I have found the further evidence I alluded to a short while ago, in
response to your question, of VN's high opinion of Shade and his poem. It is
given by Brian Boyd (16 December 2005) in response to my questions, and can be
found in the archives. Here it is:
<< [...] That the quality of the poem was as high as Nabokov could
achieve seems to be confirmed by every recorded comment he made about
it:
"I should have written you sooner but I had an intense period of
inspiration that I badly needed for a long poem (part of my new novel) and kept
imbibing it while it lasted for hours on end" (to Edmund Wilson, 27 Feb 1961,
Dear Bunny, Dear Volodya).
Nabokov could have "badly needed" inspiration
even to parody ineptitude or limitation, but he would surely have needed it even
more to attain excellence in a language not his own.
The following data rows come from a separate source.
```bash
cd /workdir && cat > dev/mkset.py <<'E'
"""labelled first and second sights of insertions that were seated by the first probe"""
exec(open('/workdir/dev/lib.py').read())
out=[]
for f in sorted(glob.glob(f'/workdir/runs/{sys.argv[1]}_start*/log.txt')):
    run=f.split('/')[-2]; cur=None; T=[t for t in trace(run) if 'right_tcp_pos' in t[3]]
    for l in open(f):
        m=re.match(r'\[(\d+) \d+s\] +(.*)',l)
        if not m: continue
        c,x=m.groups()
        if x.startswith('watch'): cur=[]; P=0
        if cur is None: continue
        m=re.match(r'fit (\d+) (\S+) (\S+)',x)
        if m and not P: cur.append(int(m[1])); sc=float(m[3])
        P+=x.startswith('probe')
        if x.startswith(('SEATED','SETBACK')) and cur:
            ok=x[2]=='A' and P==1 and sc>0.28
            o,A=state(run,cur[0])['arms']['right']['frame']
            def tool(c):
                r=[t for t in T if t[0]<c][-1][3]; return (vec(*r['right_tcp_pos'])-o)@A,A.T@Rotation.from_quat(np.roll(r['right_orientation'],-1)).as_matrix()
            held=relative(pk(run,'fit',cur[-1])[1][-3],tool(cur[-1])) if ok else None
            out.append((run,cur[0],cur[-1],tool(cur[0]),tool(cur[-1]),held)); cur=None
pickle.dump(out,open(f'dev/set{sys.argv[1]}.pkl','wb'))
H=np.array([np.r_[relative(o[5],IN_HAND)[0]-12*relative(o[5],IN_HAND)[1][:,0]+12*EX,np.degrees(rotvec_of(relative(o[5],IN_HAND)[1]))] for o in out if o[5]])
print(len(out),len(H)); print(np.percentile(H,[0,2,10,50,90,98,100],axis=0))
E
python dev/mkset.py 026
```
His gratitude seems to
point toward the second reading.
In reply to some questions Andrew Field
sent while preparing Nabokov: His Life in Art, Véra Nabokov answered on 11
December 1965, quoting VN directly:
" 'To be quite frank, Shade's poem is
a rather good Nabokov poem, and the allusion to Frost is incidental and meant
only to give local color.' We read somewhere in a review that the poem was
mediocre, obscure and a parody of something or other. Sources: A pinch of Pope
perhaps, as form goes. My husband admits that apart from the poem about the
little horse in the wintry woods, he has not read much Frost."
Clearly V
and V were surprised and amused to read that "the poem was mediocre, obscure and
a parody." And the comment about Frost may be set
against Abe Socher's claim
to a source for the opening of "Pale Fire" in Frost's poem "Of a Winter Evening"
(<
http://www.libraries.psu.edu/nabokov/socher.htm>
http://www.libraries.psu.edu/nabokov/socher.htm).
Just
after completing the poem in February 1961, Nabokov drafted a letter to the New
Yorker, asking if they would be prepared to publish the whole of the "Pale Fire"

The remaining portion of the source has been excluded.